In Europe, the ability to recognize negative best estimate liabilities on the solvency balance sheet, effectively capitalizing estimated future profits on books of in-force business, and considering these profits to be immediately available to absorb losses in the business, requires companies to be extra vigilant. In reality, such assets may be far from liquid, unless they can be repackaged through value-in-force (VIF) monetization, or used to secure reinsurance financing of some sort. The same may be said of the likes of deferred tax assets, except that these assets may be even less liquid, unless they can be sold on to other entities within a group structure.

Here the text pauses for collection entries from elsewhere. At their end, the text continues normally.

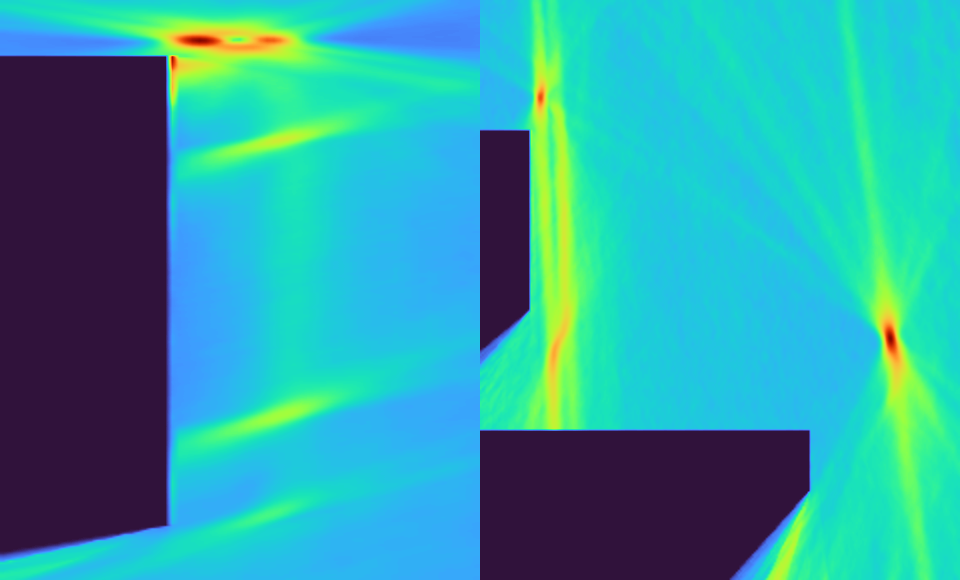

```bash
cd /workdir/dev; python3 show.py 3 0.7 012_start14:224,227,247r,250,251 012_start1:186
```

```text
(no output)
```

Other aspects of the liability side of the balance sheet can also pose liquidity challenges. Take, for example, a company with a range of unit-linked funds operating on a t+1 basis (i.e., settlement occurs one day after the transaction date), with a further range of funds operating on a t+2 basis. Policyholder fund switches out of the t+2 funds and into the t+1 funds can leave companies needing to provide liquidity for transaction settlements upon purchase of the t+1 assets, before payment is received from the sale of the t+2 assets. Depending on the volume of transactions, which could be significant, firms may struggle to provide such financing on an ongoing basis. More severe examples of firms struggling to cope with fund switch activity have included suspension of redemptions from property funds, albeit more because of the underlying lack of liquidity of the assets than the nature of the pricing basis, though ultimately leading to similar problems. Funds that permit a mix of both individual and corporate investors may be particularly susceptible, as the latter potentially have the ability to move vast sums of money very quickly, and before redemptions are suspended, precipitating the lack of liquidity for individuals.